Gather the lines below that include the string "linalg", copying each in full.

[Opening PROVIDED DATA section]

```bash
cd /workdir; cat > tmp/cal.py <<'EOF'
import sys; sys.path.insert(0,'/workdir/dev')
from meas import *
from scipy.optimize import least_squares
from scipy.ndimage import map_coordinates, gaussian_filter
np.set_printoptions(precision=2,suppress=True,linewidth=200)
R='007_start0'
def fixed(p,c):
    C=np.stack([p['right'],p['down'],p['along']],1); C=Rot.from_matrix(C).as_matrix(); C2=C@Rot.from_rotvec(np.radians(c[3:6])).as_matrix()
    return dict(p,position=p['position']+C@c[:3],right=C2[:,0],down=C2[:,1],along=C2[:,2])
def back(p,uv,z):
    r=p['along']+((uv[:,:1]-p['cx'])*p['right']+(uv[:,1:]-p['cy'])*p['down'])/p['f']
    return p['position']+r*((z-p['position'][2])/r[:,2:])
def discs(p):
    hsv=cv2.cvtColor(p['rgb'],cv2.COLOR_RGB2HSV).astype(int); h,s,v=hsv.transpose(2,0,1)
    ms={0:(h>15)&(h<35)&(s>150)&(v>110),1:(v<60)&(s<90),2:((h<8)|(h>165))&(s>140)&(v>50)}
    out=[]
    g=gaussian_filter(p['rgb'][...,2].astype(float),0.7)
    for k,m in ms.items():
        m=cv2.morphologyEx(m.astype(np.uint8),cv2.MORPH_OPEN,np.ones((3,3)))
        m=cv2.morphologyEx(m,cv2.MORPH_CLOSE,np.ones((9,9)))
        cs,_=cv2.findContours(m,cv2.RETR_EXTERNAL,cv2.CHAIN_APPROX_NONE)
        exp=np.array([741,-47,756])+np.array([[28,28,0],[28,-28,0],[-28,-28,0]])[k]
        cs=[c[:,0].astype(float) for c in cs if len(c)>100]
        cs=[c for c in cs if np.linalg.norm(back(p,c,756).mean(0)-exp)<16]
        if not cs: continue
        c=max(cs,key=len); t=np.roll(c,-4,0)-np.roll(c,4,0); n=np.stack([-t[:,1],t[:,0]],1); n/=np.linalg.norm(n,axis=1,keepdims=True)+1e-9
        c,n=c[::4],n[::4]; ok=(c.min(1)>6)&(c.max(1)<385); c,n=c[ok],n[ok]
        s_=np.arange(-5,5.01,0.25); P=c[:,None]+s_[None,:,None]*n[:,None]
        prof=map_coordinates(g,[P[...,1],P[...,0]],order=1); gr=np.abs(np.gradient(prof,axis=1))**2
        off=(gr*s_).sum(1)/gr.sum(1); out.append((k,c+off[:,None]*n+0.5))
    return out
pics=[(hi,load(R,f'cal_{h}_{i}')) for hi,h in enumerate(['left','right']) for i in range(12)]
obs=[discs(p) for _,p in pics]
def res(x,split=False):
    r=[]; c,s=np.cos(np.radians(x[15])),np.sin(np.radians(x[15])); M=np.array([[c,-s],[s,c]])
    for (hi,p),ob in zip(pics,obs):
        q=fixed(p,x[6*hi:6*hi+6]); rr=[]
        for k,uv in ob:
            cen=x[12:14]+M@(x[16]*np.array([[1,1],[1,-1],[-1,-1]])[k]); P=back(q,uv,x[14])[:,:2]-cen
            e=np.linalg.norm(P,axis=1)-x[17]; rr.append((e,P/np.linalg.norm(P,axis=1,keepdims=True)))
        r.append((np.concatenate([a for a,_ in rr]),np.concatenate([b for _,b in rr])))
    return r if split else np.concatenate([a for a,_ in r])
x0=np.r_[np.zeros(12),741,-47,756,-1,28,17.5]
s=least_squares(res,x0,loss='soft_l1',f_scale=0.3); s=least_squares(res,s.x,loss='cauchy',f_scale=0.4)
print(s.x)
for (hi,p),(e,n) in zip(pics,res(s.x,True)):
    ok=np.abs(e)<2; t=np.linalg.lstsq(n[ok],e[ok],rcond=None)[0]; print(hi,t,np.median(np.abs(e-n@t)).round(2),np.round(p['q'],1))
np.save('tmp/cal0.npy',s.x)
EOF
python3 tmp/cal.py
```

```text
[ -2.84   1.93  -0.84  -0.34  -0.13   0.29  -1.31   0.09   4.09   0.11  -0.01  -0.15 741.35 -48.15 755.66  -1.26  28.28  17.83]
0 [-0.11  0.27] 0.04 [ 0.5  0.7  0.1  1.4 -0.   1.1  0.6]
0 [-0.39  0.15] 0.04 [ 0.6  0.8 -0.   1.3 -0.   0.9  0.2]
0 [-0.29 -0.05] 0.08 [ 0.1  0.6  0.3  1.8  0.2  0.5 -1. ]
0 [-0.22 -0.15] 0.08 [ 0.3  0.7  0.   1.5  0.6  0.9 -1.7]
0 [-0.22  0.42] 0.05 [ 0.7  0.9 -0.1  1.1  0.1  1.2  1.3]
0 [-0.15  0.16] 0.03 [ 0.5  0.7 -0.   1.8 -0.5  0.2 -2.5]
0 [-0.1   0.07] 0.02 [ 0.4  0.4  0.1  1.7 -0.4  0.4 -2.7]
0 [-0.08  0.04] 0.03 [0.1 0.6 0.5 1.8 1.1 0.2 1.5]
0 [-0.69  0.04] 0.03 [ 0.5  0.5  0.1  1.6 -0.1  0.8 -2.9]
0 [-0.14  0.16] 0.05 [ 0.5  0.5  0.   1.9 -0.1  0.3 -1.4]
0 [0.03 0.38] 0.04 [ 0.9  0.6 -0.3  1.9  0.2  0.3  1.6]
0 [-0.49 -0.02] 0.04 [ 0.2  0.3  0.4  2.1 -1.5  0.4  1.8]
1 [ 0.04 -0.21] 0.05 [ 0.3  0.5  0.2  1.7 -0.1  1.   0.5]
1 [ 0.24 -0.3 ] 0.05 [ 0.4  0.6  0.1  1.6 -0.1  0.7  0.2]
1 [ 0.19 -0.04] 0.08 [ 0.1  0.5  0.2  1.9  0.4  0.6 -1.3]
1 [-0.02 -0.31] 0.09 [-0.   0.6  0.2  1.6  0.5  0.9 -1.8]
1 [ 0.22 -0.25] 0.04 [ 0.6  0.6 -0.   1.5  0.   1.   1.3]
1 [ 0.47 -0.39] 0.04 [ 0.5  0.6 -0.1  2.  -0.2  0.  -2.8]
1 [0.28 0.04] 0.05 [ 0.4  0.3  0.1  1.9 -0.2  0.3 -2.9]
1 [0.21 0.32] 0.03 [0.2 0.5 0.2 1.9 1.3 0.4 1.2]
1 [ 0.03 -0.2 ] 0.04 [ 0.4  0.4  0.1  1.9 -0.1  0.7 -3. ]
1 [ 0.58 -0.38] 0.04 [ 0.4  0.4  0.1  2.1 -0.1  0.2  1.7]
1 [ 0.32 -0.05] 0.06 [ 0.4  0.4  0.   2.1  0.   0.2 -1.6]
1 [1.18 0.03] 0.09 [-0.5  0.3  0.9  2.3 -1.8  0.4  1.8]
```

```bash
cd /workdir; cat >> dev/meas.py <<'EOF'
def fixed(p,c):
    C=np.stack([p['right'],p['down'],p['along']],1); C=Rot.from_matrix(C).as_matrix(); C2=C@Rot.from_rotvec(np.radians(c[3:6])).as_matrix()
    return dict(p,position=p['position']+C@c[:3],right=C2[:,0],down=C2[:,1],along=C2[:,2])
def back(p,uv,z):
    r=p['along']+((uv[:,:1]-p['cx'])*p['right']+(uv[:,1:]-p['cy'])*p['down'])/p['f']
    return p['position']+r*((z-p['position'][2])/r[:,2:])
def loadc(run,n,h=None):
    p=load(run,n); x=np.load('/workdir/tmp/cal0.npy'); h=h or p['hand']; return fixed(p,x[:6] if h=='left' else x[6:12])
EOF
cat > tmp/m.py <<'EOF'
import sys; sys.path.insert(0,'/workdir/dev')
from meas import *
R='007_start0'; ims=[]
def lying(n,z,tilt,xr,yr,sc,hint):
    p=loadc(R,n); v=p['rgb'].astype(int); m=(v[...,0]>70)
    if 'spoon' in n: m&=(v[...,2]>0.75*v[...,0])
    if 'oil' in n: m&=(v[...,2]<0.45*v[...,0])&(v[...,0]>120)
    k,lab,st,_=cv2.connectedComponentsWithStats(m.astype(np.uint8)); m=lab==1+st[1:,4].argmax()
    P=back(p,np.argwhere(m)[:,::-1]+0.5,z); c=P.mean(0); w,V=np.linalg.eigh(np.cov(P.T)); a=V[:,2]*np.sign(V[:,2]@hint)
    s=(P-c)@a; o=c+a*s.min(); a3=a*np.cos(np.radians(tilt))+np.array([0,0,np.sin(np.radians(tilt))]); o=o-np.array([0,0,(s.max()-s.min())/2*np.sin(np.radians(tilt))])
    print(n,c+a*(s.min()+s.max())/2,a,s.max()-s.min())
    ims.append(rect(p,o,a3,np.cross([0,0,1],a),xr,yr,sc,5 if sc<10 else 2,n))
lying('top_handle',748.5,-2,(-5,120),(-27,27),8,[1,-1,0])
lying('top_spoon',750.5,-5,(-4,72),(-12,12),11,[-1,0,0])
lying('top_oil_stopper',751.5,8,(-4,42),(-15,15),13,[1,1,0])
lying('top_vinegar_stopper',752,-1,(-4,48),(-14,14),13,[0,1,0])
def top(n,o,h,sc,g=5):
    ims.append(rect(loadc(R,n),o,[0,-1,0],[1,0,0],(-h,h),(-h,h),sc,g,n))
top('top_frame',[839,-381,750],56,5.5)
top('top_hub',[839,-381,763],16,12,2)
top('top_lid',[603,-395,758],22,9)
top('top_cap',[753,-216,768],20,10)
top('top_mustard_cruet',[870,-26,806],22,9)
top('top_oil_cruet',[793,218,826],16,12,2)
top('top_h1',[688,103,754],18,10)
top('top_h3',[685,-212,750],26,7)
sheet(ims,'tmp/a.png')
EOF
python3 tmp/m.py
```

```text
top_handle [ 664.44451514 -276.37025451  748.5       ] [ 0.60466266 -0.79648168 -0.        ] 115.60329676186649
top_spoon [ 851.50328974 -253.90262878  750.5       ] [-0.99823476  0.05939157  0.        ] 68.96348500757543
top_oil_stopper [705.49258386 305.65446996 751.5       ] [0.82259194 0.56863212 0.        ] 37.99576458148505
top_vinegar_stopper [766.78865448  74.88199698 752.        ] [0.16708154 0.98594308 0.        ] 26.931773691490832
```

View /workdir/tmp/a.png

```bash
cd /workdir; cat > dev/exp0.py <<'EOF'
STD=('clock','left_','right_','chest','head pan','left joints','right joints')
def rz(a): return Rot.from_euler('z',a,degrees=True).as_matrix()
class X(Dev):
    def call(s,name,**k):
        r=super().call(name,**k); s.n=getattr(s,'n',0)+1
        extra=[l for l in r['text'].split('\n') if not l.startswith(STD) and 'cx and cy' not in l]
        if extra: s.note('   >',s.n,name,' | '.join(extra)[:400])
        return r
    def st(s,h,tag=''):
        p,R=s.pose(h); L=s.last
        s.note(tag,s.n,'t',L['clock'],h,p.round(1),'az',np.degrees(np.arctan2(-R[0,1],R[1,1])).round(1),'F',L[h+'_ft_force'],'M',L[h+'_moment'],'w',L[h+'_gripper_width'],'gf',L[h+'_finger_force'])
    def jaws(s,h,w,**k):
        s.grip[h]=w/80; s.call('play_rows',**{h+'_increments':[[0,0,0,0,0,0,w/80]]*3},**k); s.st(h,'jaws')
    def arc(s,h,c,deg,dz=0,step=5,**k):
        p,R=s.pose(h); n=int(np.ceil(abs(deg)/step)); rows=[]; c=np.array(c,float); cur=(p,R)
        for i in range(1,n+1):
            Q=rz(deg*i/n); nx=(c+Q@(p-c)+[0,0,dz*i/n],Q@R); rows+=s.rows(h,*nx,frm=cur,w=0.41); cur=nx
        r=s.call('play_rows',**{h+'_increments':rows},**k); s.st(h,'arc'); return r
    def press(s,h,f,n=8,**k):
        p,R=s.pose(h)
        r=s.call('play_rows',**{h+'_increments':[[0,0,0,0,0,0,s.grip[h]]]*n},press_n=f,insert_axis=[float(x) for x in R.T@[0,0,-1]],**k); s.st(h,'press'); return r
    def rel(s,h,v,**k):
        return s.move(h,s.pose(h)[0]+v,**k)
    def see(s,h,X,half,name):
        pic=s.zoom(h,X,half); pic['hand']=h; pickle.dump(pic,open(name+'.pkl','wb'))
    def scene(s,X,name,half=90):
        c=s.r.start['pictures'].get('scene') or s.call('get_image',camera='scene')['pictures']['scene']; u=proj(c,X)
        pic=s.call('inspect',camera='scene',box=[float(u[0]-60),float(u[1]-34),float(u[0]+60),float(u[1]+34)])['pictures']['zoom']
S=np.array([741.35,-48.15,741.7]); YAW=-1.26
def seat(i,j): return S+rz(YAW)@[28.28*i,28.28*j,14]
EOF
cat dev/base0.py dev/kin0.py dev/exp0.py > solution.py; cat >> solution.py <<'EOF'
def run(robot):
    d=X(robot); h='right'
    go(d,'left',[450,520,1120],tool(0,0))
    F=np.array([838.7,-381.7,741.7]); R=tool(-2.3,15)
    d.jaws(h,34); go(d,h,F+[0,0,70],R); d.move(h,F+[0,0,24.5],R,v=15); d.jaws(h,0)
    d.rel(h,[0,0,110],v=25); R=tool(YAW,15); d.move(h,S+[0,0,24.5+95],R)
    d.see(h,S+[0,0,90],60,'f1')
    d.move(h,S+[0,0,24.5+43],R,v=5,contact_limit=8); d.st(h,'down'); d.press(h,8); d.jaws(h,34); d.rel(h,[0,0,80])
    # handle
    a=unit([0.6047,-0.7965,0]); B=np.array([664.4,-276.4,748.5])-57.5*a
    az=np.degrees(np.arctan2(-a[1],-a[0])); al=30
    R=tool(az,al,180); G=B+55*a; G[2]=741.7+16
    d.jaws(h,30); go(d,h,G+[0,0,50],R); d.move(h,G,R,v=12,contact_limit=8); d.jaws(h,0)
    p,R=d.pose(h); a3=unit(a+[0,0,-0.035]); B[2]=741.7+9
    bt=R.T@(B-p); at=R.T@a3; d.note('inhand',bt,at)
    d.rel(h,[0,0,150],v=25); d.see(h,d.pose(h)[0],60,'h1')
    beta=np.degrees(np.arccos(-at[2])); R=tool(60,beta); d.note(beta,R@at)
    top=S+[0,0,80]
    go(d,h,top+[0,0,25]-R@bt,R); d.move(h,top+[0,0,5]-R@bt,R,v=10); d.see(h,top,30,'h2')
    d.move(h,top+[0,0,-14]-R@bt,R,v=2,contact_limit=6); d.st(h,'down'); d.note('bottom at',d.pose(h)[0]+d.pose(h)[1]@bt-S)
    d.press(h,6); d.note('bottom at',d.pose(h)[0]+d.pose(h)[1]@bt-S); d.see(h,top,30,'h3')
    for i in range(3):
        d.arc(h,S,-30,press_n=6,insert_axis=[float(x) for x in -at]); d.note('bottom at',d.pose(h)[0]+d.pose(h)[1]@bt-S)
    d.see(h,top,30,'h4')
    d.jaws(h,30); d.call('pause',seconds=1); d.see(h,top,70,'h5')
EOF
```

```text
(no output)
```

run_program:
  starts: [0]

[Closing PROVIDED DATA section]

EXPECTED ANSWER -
        cs=[c for c in cs if np.linalg.norm(back(p,c,756).mean(0)-exp)<16]
        c=max(cs,key=len); t=np.roll(c,-4,0)-np.roll(c,4,0); n=np.stack([-t[:,1],t[:,0]],1); n/=np.linalg.norm(n,axis=1,keepdims=True)+1e-9
            e=np.linalg.norm(P,axis=1)-x[17]; rr.append((e,P/np.linalg.norm(P,axis=1,keepdims=True)))
    ok=np.abs(e)<2; t=np.linalg.lstsq(n[ok],e[ok],rcond=None)[0]; print(hi,t,np.median(np.abs(e-n@t)).round(2),np.round(p['q'],1))
    P=back(p,np.argwhere(m)[:,::-1]+0.5,z); c=P.mean(0); w,V=np.linalg.eigh(np.cov(P.T)); a=V[:,2]*np.sign(V[:,2]@hint)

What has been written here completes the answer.